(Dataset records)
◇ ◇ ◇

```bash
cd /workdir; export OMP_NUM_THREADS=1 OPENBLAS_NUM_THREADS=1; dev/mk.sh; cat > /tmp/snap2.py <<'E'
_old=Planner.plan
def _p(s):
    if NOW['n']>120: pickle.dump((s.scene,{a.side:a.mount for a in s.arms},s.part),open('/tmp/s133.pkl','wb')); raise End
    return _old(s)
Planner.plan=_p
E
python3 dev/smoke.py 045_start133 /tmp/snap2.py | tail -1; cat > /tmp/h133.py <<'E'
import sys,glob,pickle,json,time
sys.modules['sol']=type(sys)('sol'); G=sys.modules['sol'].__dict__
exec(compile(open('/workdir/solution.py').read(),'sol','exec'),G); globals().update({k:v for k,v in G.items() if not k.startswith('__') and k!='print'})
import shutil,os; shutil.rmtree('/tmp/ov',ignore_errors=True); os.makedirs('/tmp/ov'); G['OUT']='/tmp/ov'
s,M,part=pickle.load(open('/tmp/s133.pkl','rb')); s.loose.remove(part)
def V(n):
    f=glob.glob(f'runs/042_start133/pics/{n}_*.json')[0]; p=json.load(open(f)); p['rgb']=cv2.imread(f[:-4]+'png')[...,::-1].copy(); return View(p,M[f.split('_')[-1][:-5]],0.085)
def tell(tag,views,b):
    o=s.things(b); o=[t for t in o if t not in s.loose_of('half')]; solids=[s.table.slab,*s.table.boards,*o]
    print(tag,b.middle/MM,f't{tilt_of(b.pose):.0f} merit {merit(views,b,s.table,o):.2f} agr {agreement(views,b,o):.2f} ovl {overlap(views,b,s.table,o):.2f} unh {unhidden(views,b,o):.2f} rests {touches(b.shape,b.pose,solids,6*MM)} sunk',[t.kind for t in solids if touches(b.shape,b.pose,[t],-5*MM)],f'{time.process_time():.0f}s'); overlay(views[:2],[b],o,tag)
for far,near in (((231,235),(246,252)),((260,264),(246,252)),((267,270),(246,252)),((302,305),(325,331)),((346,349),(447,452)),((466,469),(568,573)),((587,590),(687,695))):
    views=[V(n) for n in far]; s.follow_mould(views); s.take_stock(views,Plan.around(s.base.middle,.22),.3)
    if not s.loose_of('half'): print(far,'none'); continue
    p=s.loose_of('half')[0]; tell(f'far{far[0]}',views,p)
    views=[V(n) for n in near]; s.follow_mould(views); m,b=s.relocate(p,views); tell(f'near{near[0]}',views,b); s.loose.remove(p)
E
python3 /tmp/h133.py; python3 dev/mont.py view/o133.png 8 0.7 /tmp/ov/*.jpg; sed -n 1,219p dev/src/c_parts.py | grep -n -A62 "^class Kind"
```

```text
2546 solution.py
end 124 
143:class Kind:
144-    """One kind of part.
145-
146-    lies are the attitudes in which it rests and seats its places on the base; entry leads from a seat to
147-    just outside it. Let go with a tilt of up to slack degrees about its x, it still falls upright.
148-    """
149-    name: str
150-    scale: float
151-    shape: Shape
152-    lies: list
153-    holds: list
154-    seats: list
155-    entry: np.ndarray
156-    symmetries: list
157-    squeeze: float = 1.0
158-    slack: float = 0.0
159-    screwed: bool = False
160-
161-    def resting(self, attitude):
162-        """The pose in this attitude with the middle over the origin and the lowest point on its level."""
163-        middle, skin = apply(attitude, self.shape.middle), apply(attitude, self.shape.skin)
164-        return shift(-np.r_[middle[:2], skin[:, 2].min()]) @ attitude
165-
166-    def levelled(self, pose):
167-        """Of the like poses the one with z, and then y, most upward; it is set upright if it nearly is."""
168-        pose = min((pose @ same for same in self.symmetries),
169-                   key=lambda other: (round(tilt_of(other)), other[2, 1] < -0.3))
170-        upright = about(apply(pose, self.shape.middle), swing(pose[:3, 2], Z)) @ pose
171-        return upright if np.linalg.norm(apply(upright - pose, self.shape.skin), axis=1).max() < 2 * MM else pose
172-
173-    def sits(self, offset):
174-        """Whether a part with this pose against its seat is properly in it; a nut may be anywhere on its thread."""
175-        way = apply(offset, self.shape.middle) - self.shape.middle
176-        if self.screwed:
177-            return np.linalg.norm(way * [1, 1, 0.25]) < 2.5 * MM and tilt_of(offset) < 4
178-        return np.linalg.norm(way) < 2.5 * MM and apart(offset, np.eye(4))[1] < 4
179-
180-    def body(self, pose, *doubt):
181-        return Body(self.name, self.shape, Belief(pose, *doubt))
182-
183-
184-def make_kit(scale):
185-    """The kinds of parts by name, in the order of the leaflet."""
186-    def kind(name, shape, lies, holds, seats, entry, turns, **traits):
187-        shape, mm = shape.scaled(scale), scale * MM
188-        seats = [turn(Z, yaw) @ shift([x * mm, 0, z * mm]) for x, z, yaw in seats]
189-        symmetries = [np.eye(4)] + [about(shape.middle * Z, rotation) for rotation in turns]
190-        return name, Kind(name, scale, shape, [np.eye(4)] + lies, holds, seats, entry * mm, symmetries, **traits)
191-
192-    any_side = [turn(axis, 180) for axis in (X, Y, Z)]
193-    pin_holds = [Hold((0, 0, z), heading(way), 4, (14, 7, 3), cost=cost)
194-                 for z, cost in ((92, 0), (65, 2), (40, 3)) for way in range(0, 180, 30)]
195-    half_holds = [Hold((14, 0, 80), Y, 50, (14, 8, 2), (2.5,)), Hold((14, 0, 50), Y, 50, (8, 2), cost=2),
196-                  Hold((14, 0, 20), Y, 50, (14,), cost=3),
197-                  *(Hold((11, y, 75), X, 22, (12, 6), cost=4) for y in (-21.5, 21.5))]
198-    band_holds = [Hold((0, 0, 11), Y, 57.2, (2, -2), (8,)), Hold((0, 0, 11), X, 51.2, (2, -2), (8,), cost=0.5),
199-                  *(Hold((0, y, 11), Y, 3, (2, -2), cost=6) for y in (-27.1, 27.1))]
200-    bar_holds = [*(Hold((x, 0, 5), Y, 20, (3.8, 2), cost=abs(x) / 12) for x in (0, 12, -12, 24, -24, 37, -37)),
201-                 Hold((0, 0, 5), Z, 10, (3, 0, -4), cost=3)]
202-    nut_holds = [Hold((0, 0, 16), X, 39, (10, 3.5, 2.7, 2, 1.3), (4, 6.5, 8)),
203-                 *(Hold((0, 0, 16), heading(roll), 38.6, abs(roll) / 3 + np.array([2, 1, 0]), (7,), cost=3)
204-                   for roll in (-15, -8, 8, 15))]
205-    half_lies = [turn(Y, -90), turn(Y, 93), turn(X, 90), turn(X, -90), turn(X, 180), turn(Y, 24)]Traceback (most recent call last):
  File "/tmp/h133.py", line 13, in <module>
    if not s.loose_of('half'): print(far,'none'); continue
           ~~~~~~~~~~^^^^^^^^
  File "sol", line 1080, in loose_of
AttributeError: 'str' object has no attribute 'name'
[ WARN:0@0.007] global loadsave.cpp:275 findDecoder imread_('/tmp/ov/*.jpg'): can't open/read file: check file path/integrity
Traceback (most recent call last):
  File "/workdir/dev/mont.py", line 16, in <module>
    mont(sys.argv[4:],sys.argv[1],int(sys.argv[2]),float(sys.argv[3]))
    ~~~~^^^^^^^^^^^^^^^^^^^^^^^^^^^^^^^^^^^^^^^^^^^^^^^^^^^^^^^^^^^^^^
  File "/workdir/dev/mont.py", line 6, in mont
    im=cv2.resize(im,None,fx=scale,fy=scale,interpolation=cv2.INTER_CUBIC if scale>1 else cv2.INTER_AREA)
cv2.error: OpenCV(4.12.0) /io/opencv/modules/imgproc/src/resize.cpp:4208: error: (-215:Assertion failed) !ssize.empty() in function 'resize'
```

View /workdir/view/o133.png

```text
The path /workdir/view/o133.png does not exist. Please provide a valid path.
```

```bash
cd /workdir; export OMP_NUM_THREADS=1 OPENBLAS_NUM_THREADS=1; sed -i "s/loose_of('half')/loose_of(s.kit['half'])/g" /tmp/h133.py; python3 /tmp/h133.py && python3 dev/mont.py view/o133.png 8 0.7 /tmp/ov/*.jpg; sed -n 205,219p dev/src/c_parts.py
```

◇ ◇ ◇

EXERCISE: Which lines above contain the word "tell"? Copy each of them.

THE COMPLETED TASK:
def tell(tag,views,b):
    p=s.loose_of('half')[0]; tell(f'far{far[0]}',views,p)
    views=[V(n) for n in near]; s.follow_mould(views); m,b=s.relocate(p,views); tell(f'near{near[0]}',views,b); s.loose.remove(p)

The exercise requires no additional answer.